How Microsoft will change forever and thrive again

As PC prospects decline, the tech giant moves toward a hybrid, cross-platform future with opportunities in the server closet and the cloud

1 2 3 4 5 6 Page 2
Page 2 of 6

Granted, it's still early, but all signs point to Windows 8 not having the kind of momentum needed. The larger question: Does Microsoft need Windows 7-level momentum to justify the changes to Windows 8? Especially given that what's under the hood in Windows 8 is what stands to make the most difference.

It's a mistake to assume any one Microsoft product constitutes a long-term strategy. Together they are incarnations of the bigger picture, one in which Microsoft gradually -- if painfully -- shrugs off its legacy Win32 shackles.

It's the platform(s), stupid

Put into context, Windows 8 matters most in relation to Microsoft's new software foundation strategy: WinRT. At least that's the take of Forrester analysts John R. Rymer and Jeffrey S. Hammond in their report, "The Future Of Microsoft .Net: New Options, New Choices, New Risks."

Windows 8 users know WinRT as the foundation that powers the Modern UI side of Windows 8. It was designed to create software that runs efficiently across all the platforms Microsoft knows it needs to make a showing on now: desktops, notebooks, tablets, smartphones, even the server back end.

Microsoft knows that ditching its existing investment in Win32 is unwise, but it would be no less unwise to ignore a market that is only getting bigger. To that end, WinRT flanks the old-school Win32 APIs without replacing them -- at first anyway.

Moving Windows to ARM by itself hasn't been the big obstacle; the grandfather of the current version of Windows, Windows NT, has a history of running on non-Intel hardware (MIPS, PowerPC).
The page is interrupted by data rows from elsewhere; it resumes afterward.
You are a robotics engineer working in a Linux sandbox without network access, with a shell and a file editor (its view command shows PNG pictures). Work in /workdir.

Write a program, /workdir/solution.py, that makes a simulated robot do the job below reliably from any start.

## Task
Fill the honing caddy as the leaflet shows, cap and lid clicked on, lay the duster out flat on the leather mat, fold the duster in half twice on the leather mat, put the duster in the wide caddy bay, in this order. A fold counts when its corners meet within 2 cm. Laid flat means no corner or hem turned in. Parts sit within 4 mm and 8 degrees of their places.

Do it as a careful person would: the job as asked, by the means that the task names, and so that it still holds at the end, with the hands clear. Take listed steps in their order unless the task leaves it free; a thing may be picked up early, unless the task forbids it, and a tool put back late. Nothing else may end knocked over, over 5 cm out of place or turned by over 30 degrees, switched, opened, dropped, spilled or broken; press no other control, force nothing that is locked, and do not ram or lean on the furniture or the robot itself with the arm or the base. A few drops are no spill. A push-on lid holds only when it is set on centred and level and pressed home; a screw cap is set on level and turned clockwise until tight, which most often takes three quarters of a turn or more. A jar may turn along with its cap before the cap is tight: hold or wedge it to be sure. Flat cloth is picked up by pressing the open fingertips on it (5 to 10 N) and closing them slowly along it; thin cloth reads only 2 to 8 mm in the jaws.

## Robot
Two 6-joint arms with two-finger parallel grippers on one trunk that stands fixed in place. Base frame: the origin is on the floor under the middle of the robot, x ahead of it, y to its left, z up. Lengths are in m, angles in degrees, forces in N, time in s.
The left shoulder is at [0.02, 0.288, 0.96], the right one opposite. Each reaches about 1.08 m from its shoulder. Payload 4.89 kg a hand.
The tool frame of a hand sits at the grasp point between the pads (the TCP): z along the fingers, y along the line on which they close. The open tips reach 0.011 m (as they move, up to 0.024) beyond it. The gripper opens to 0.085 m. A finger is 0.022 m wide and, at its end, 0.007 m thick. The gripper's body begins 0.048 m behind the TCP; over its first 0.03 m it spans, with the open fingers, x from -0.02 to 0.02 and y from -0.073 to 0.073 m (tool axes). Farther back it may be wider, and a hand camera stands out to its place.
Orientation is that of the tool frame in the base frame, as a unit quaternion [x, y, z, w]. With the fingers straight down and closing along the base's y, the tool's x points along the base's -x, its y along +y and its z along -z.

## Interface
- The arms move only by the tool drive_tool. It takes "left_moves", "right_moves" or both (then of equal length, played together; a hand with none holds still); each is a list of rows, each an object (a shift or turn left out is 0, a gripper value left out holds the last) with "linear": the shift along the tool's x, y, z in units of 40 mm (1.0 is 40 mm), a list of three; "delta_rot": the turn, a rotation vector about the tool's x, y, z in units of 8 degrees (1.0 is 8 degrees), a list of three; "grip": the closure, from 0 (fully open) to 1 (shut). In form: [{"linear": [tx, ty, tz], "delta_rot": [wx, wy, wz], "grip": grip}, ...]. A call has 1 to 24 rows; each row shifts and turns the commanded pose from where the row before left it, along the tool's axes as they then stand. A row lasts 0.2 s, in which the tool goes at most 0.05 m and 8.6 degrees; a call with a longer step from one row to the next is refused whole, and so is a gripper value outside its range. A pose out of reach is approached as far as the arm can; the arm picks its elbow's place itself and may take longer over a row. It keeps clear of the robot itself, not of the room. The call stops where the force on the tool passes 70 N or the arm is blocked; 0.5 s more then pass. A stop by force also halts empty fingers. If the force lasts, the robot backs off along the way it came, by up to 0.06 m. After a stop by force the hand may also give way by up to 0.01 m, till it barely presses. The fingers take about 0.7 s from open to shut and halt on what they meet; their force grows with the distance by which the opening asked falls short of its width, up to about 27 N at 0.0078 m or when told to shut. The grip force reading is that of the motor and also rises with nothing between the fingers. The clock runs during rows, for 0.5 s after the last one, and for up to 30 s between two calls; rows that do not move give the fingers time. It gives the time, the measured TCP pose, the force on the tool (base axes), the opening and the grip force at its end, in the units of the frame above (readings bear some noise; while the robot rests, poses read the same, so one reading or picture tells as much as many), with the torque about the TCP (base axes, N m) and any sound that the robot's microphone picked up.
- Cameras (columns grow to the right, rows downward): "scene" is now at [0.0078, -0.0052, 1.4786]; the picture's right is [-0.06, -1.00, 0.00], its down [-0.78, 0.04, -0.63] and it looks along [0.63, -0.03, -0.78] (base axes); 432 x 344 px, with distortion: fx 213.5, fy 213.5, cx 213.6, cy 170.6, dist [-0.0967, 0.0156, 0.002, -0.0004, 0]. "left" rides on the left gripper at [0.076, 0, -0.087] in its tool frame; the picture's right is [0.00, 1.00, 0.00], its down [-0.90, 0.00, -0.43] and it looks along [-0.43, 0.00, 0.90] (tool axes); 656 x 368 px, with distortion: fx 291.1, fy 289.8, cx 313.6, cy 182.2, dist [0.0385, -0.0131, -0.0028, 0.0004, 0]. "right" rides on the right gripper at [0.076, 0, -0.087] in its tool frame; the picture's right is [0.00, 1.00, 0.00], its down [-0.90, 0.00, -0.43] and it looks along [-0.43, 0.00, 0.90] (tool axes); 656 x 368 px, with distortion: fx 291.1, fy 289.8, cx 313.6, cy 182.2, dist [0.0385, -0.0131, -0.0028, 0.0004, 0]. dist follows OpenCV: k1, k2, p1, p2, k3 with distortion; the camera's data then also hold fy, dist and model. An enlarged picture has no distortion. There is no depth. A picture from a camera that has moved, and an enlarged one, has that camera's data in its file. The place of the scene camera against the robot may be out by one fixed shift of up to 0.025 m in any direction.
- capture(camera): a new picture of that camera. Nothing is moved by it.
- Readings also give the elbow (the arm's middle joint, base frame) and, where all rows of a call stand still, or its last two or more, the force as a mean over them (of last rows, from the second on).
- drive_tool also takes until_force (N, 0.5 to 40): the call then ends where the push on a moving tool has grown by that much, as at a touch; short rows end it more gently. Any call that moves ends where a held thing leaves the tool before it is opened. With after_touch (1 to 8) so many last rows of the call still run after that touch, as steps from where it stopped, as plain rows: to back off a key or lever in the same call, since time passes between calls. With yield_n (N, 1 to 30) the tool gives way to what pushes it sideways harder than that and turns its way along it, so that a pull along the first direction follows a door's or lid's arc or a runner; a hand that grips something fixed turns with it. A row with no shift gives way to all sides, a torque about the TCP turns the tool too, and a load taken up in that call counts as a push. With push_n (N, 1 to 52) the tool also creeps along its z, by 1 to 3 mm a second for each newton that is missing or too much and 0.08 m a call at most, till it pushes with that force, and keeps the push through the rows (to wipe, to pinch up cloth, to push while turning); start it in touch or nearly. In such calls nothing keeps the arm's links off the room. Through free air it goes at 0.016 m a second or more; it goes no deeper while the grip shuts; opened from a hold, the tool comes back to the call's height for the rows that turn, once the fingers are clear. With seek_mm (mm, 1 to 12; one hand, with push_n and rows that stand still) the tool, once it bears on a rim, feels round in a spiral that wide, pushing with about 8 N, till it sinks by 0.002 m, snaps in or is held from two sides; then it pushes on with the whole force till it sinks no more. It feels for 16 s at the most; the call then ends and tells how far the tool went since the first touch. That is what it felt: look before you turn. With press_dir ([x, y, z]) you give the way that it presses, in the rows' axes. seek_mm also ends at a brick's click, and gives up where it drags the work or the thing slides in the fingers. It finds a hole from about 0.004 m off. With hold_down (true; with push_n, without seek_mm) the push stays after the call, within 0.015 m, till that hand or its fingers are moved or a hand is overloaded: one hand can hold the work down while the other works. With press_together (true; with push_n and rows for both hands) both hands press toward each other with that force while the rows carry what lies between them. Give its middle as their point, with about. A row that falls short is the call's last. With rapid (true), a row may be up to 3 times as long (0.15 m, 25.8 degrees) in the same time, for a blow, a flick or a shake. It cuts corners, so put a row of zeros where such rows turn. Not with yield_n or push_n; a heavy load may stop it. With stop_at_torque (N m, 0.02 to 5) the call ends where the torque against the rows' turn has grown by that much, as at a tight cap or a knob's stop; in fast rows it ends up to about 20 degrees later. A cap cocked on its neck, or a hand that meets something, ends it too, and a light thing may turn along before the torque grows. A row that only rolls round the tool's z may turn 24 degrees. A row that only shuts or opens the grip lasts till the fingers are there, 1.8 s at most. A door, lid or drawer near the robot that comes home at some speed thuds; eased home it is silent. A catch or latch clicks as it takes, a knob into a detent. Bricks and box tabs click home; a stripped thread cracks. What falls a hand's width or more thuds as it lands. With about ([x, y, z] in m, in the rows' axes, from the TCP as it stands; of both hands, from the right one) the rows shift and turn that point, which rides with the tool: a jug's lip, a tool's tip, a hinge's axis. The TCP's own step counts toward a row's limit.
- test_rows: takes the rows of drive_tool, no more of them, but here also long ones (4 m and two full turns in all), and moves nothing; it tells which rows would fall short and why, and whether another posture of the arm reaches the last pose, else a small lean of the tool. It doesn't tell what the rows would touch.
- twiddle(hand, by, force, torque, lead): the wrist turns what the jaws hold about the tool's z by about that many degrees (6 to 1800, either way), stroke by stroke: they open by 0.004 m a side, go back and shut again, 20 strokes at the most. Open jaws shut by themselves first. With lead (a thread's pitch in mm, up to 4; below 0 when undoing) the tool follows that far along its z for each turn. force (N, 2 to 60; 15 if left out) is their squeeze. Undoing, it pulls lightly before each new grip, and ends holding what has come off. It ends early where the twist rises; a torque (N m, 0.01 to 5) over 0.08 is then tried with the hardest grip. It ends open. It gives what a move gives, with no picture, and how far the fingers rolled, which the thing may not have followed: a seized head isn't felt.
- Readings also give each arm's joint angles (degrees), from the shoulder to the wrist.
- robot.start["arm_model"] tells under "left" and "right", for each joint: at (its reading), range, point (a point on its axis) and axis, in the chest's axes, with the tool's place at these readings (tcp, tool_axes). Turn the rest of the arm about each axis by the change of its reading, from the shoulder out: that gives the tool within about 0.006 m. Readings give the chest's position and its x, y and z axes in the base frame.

The hard part is creating a software ecosystem to run in that environment. Modern UI apps found in the Windows 8 app store are the first wave of this tide.

In other words, Windows 8 has been less about making a smash hit and more about introducing users and developers to the first iteration of a software platform designed to span multiple domains.

Microsoft on mobile: Phoning it in

If this long-term strategy is to succeed, Microsoft must improve its presence in the mobile phone market, via Windows Phone 8 and its attendant devices.

Microsoft's hurdles in mobile go beyond competition from Google (and its hardware partners), Apple, and even BlackBerry. They also include the stigma of having failed to capture any major mind share with any previous attempt at mobile. Most of Microsoft's success in the mobile realm has come from providing the back ends -- Exchange Server, for instance -- accessed by devices that have run anything but a Microsoft OS. Few and far between are the corporations that view Microsoft as a major force in mobile, Forrester's Rymer and Hammond contend.

Some of that is certainly the bad taste left by Microsoft's previous forays into mobile. Windows Phone 7 debuted to poor reviews and minimal sales in 2010, and those who committed to it were given short shrift by Microsoft's delaying upgrades for the platform until 2013. Worse, Microsoft has more to lose now than ever, with other mobile players capitalizing on the rising BYOD trend. (When IDC surveyed information workers for a 2011 Unisys-sponsored survey about the mobile devices they brought into the workplace as part of their company's BYOD practices, Windows Phone wasn't even on the list.)

The company's hardware strategy for Windows Phone 8 has fallen somewhere between the exclusivity of Apple and the broad inclusivity of Android: Microsoft picked an exclusive list of vendors willing to follow exacting specifications for Windows 8, then worked closely with them.

The result? A rocky road for everyone involved. Nokia is seen as a troubled company that still plans to cut 10,000 jobs by the end of 2013, and HTC, though ranked as the fourth-largest smartphone vendor globally, has yet to achieve major name recognition. Samsung only just now released its Windows Phone 8-powered Ativ S and is far more aggressive in promoting its existing and future Android phones with memorable (if not always practical) form factors, such as the Galaxy Note.